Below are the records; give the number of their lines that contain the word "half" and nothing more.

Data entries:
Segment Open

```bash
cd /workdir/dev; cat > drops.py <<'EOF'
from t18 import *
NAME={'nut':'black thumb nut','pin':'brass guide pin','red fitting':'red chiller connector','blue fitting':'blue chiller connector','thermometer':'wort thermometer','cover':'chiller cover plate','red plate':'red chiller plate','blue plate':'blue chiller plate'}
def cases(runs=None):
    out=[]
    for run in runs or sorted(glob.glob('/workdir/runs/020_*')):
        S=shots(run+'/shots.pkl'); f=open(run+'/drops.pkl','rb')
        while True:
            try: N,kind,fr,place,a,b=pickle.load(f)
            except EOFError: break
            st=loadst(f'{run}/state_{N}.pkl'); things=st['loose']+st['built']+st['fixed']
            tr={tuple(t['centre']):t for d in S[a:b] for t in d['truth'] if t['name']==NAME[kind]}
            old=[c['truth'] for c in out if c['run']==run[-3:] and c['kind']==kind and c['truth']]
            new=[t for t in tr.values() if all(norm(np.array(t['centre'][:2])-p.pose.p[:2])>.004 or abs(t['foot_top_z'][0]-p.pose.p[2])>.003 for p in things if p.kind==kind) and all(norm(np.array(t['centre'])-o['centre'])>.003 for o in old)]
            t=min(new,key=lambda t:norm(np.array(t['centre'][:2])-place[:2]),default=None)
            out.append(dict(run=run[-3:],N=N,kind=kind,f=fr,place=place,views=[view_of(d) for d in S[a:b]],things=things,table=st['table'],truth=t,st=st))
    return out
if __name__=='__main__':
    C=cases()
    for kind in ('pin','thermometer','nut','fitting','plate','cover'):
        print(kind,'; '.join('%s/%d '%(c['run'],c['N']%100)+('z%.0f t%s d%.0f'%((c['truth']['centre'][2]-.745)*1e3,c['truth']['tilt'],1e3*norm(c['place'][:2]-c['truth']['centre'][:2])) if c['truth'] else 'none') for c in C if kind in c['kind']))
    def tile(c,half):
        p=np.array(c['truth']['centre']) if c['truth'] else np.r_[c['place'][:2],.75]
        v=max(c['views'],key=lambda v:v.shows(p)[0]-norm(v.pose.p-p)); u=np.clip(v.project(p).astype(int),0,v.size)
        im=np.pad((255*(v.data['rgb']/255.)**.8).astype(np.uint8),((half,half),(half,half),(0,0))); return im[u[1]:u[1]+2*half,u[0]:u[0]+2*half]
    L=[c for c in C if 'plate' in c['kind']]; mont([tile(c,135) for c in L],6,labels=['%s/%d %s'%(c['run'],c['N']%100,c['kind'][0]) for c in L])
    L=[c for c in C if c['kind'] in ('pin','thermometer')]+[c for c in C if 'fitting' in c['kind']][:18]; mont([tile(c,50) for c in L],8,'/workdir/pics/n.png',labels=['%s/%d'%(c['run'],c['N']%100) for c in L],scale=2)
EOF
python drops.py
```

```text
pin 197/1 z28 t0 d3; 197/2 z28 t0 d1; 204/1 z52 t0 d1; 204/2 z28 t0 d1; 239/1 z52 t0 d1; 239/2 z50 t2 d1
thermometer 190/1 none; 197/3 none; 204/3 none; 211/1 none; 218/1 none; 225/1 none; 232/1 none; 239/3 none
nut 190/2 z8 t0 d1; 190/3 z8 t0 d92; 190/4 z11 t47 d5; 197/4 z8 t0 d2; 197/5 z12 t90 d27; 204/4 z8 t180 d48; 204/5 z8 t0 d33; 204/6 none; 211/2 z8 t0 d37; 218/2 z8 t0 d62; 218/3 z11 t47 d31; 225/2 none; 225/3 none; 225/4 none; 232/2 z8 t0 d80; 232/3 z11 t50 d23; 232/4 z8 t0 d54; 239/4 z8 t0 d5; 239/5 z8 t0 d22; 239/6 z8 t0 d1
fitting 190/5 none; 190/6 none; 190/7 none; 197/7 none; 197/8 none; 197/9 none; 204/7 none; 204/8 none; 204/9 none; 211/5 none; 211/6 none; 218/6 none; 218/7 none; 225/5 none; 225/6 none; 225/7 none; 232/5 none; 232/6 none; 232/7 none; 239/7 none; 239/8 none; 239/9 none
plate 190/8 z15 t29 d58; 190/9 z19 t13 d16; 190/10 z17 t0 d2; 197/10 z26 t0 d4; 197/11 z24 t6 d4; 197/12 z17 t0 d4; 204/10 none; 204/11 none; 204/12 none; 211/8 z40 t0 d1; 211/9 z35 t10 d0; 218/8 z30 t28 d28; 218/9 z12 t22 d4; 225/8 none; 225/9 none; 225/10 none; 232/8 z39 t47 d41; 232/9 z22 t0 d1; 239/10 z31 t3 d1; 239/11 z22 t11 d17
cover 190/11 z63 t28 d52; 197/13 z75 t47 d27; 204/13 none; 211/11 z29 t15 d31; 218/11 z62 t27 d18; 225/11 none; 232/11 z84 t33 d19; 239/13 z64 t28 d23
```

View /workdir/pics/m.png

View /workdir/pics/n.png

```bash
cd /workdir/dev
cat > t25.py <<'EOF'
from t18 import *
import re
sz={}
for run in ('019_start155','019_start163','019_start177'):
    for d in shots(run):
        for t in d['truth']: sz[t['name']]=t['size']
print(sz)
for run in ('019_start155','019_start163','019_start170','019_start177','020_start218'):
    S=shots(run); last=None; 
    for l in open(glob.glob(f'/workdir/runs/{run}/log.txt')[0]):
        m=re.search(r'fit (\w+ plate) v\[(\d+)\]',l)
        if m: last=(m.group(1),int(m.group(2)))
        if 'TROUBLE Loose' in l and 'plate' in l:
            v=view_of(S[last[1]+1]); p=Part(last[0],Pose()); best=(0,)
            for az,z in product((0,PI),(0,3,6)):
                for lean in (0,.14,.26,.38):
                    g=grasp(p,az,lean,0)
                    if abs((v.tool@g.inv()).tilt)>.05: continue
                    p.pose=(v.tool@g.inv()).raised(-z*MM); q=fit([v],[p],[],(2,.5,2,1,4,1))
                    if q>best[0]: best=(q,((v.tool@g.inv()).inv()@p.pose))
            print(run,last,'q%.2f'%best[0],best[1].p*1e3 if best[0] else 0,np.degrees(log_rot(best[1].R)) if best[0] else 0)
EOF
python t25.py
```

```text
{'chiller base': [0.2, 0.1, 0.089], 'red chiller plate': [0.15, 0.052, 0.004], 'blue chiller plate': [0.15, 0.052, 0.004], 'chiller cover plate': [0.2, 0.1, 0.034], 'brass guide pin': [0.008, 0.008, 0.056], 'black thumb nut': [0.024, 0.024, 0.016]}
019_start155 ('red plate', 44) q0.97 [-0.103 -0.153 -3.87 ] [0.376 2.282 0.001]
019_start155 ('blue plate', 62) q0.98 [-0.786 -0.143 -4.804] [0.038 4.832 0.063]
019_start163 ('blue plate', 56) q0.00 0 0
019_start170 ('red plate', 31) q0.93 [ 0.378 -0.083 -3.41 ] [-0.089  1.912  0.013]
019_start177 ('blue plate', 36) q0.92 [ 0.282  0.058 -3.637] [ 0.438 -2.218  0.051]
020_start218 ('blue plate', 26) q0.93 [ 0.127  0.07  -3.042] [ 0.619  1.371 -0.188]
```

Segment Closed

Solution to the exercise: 2